Столы из горбыля и плах соорудили близ заимки, в том самом колке, в который и принесла майским утром почтальонка весть о конце войны. Черемуховая белизна давно сошла, колок стал задумчивым и строгим. Черный бархат черемух забивал другие цвета, и казалось, будто колок оделся в траур.
Председатель колхоза Ефим Ефимович Молчунов, бритый наголо, грузный и неповоротливый за столом, но расторопный в работе, и впрямь оправдывал свою фамилию, сказав только перед первым стакашком: «За погибших!»— и перед вторым: «За живых!» Между собой колхозники беззлобно подтрунивали над Молчуновым, навеличивая его — Пим Пимович, потому что частенько повторял: «Как по-городскому пимы? Валенки!» Обеих рук у Пима Пимовича не было, оторвало под Москвой, в сорок первом. Может, поэтому и не любил он застолий, тостов - держать стакан ему и на самом деле было «не с руки». Но праздник поминовения и встречи не только разрешил, а и сам занял место во главе стола, хоть и сказал очень коротко. Даже, нагнувшись, чуток отхлебнул из высокой кружки браги-медовухи.
После наваристых щей — Пим Пимович не пожалел колхозного барана — подали жаркое. Хоть и было жаркое в военные годы редким гостем на деревенских столах, но сейчас к нему внимательно отнеслись только старушки да ребятишки.
Заиграл на хромке Матвей Куркин. Солдатки вышли на круг. Так уже повелось, первыми на пляску и в войну выходили солдатки. Толи оттого, что надоедало за столом женщине за женщиной ухаживать, наполнять стаканы, то ли потому, что хотелось показать свою удаль и горькую веселость.

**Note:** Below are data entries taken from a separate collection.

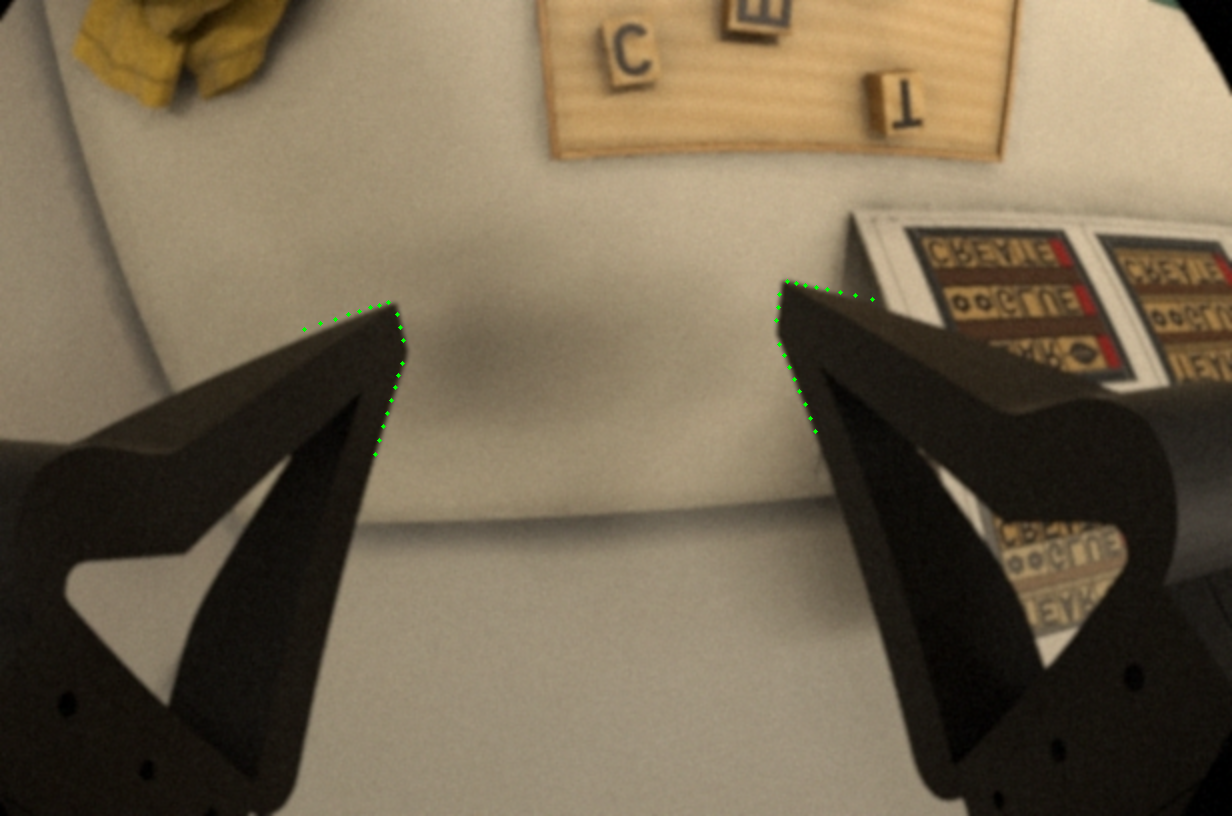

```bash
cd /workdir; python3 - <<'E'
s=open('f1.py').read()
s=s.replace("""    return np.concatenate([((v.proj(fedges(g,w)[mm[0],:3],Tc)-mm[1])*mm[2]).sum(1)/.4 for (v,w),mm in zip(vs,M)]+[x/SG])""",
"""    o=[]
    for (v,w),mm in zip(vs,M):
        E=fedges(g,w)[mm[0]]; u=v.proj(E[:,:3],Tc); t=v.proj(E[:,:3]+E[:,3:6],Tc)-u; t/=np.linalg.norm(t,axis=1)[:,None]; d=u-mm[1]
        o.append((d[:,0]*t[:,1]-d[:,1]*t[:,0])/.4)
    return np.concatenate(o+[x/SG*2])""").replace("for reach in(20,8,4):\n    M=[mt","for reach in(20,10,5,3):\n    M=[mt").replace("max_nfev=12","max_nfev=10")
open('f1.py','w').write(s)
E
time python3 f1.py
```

Плясали с припевками. В деревнях на гулянках неписаный закон — пляши с частушками, без них нечего место занимать. После каждой припевки следовала дробь. Особенно хорошо это получалось на деревянном полу, будто многоточие ставила плясунья, пропев одну частушку и изготовившись на новую. На траве отбивка сначала совсем не выходила, но скоро утоловали пятачок.
Все было в этих припевках: и бесшабашное женское ухарство, и боль по невернувшимся с войны мужьям и женихам, и временное желание досадить тем, кто сейчас сидел рядом с мужьями, пьяное, ничем не объяснимое желание, понятное только им, солдаткам, обреченным судьбой на безмужнее житье. Кто его знает, как там сложится жизнь дальше, может, и найдет кто-то свое новое счастье, но прежнее не вернется никогда, оно кануло в вечность, и никто в этом не виноват. Никто, кроме войны. И не с кого спросить: почему это в доме не пахнет мужицким табаком-самосадом, а огромные холодные подушки становятся еше холоднее от ночных вдовьих слез, невидимых миру, а потому более соленых.
А вот сейчас, в этой хмельной веселости, можно немного и душой отдохнуть…
Когда шла война, на миру и горе переносилось легче. Но вот отгремели бои там, за далеким-далеким горизонтом, возвернулись из пекла солдаты, страшнее и отчетливо безнадежнее стали «похоронки» на тех, кого в думах все равно держали живым, и стало солдаткам как-то труднее. Семейные больше замыкались в своих хозяйствах, порой чуждались и ревниво поглядывали на красивых, еще полных сил и соков товарок-солдаток. Хоть и понимали солдатки, что личное счастье не пирог и не разделишь его на всех поровну, понимали эту истину, но тем не менее было до жути одиноко и обидно. Потому и подбирали частушки самые терпкие, словно ими можно было хоть на время снять тяжесть.
Пляска кончилась, когда устал гармонист. Последняя припевка была постоянной и общей. Одинаково весело пели и те, что плясали, и те, что сидели за столом.
Второе застолье было менее шумным, чем первое. Добирали завядшие закуски, охолодавшее жаркое — после пляски промялись. Пили неохотно и вяло. А когда сонливо захмелели и разошлись по домам старушки с редкими, уцелевшими от войн, хворостей и тяжелой работы старичками, парами разбрелись по колку женатые, совсем невмоготу стало за столом солдаткам. Будто бросили их посередь безбрежного моря-океана в лодке, без руля и весел, плывите как хотите и куда желаете.